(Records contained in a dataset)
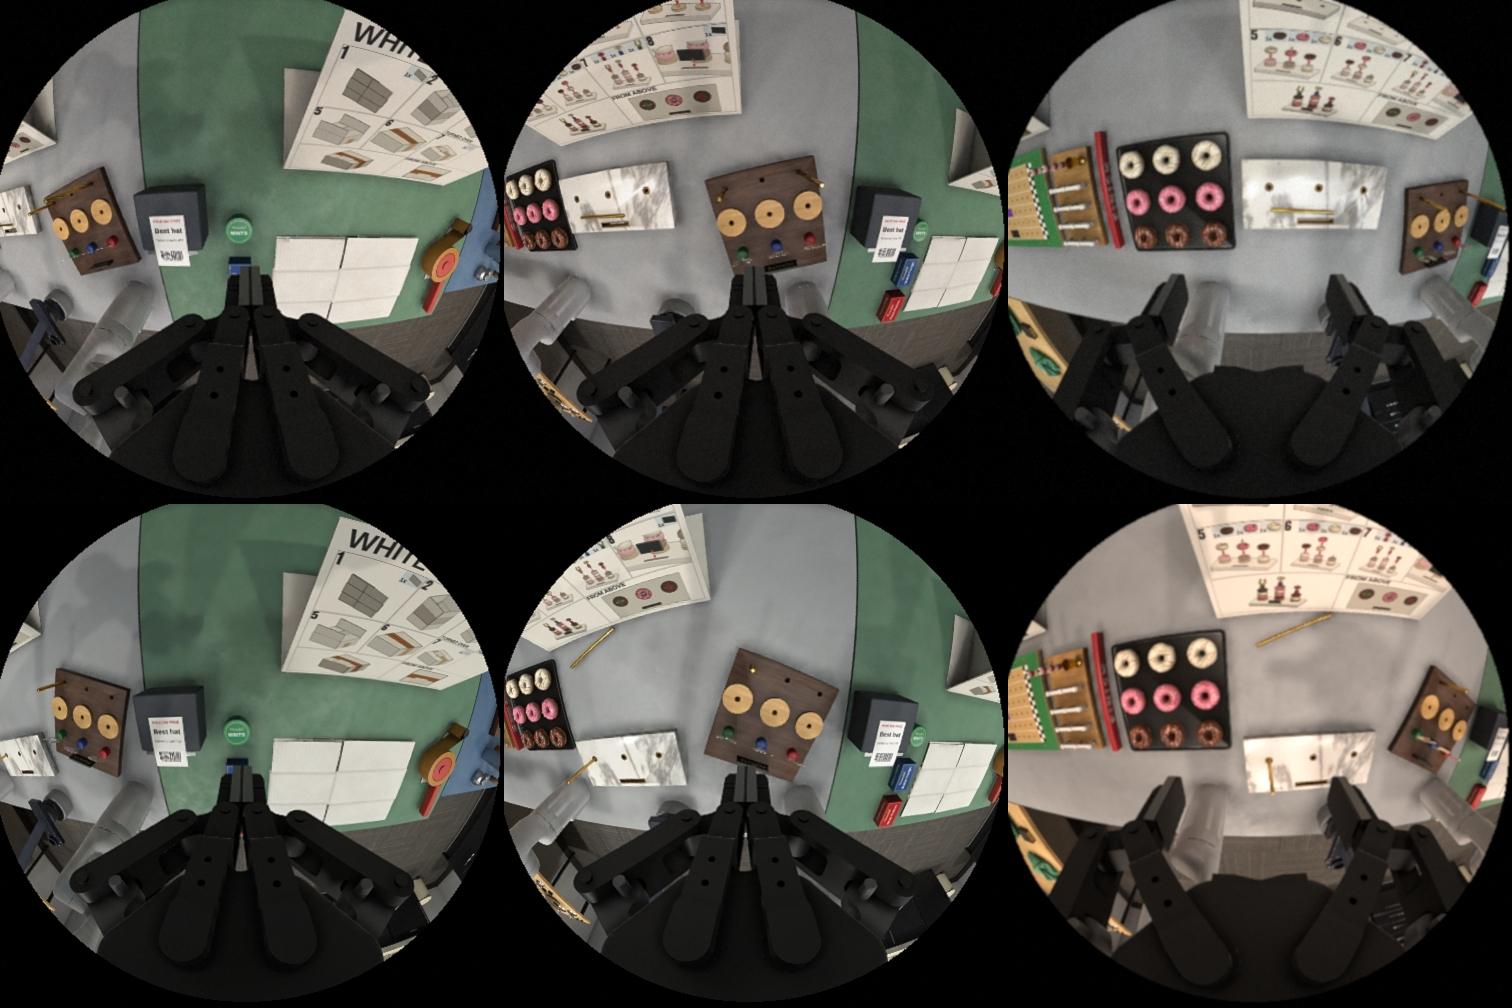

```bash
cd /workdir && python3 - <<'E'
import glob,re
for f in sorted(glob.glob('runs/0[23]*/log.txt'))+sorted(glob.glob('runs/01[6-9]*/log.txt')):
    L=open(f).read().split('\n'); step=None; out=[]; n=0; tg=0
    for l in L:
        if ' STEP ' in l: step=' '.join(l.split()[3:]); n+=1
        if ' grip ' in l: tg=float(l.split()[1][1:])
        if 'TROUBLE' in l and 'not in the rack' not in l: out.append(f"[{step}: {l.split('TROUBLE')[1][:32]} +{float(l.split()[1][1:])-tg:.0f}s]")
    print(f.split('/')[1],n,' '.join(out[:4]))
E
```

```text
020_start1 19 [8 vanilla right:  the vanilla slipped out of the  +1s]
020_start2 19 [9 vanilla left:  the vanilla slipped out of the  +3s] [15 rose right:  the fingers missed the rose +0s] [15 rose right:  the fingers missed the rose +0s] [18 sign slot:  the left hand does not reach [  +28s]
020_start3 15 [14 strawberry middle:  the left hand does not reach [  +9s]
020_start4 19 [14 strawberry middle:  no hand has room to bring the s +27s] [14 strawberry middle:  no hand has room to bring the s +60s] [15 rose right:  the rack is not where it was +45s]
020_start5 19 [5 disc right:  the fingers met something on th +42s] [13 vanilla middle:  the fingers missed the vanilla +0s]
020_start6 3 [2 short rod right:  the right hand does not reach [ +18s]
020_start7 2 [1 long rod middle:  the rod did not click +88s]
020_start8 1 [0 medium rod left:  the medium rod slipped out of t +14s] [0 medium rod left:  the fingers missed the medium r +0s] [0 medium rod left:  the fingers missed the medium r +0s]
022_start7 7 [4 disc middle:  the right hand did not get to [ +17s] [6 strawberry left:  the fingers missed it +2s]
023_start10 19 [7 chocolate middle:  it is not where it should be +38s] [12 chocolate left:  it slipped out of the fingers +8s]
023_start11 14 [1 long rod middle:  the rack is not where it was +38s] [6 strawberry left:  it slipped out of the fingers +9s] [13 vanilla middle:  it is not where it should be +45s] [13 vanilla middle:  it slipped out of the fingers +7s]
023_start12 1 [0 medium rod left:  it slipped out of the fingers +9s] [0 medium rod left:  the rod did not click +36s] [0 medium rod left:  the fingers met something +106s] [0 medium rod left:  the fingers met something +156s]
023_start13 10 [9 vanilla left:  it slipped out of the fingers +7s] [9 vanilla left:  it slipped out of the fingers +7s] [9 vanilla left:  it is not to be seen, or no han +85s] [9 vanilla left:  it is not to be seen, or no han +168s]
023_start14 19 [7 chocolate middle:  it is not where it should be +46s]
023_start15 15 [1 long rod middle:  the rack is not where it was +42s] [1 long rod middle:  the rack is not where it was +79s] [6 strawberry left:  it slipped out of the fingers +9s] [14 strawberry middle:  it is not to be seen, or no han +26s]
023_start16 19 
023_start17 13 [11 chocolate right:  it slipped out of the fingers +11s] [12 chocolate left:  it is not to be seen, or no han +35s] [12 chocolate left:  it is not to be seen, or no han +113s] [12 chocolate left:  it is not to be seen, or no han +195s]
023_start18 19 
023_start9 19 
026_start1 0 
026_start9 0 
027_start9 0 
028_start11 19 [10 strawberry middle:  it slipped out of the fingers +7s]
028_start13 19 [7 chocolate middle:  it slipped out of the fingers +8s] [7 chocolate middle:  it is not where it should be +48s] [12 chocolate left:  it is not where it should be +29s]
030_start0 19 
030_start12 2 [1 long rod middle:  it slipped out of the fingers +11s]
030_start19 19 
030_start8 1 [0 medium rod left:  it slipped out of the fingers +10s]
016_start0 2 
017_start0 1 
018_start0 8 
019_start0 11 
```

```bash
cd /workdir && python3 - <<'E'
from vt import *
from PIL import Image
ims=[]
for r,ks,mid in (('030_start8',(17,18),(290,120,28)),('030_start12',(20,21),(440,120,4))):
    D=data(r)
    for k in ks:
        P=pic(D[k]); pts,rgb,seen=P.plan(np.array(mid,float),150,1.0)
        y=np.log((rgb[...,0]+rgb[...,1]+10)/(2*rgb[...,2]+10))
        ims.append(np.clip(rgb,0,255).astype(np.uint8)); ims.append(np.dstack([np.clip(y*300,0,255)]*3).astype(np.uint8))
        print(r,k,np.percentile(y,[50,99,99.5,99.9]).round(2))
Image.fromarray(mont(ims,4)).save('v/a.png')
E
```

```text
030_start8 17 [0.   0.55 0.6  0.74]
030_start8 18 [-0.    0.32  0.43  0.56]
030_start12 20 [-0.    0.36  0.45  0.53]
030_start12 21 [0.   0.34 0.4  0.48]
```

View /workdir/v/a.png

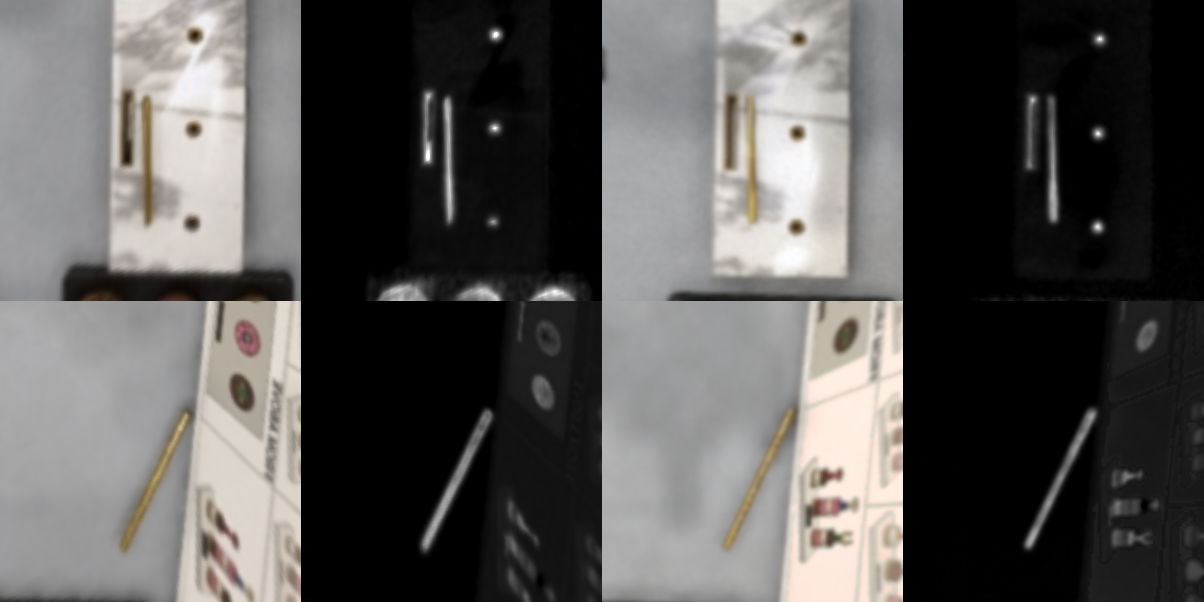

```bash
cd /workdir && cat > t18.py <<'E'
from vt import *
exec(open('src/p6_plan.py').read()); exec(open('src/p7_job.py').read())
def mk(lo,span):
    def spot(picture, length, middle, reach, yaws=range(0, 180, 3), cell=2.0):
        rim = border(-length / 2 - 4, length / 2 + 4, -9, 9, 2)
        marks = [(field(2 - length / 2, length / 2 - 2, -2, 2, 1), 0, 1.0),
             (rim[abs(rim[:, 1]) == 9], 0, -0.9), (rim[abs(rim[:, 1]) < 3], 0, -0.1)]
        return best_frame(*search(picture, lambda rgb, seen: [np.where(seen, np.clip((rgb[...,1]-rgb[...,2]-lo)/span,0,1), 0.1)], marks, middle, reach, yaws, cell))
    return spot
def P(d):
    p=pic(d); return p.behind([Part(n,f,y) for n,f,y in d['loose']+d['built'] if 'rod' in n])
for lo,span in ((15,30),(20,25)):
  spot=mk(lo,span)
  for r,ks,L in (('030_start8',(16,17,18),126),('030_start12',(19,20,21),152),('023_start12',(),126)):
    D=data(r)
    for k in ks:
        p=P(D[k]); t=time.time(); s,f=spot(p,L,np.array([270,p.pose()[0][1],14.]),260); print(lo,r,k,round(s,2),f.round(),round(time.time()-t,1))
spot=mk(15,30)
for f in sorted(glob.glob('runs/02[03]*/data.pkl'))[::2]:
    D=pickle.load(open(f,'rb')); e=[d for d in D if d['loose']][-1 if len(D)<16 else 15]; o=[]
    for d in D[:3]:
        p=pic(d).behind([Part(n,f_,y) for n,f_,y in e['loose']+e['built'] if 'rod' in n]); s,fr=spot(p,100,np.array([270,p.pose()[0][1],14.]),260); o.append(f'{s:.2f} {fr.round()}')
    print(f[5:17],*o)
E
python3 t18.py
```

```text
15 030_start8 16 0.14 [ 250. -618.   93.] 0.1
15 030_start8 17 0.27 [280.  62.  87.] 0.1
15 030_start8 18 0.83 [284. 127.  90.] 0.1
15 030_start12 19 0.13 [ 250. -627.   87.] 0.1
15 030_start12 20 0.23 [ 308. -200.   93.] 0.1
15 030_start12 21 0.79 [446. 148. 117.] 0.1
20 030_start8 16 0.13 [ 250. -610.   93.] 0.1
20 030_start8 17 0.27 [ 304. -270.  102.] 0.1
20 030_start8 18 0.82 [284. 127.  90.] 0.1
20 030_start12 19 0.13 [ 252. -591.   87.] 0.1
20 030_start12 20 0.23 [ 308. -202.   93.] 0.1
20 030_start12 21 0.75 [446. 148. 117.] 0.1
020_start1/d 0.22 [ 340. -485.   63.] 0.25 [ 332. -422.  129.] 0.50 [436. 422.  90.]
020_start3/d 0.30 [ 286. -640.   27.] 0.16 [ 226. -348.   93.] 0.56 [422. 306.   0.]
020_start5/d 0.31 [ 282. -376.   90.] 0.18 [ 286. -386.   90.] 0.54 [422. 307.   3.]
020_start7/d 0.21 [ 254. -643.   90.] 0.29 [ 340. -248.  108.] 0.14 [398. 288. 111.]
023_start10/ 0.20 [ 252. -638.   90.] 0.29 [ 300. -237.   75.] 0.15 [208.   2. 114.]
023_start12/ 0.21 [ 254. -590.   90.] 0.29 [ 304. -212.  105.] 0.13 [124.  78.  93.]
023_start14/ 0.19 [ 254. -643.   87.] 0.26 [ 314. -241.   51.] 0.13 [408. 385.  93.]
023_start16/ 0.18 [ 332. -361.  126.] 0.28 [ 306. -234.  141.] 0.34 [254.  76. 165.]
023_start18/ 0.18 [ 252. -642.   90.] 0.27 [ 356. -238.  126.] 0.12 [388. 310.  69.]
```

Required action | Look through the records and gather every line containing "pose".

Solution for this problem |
        p=P(D[k]); t=time.time(); s,f=spot(p,L,np.array([270,p.pose()[0][1],14.]),260); print(lo,r,k,round(s,2),f.round(),round(time.time()-t,1))
        p=pic(d).behind([Part(n,f_,y) for n,f_,y in e['loose']+e['built'] if 'rod' in n]); s,fr=spot(p,100,np.array([270,p.pose()[0][1],14.]),260); o.append(f'{s:.2f} {fr.round()}')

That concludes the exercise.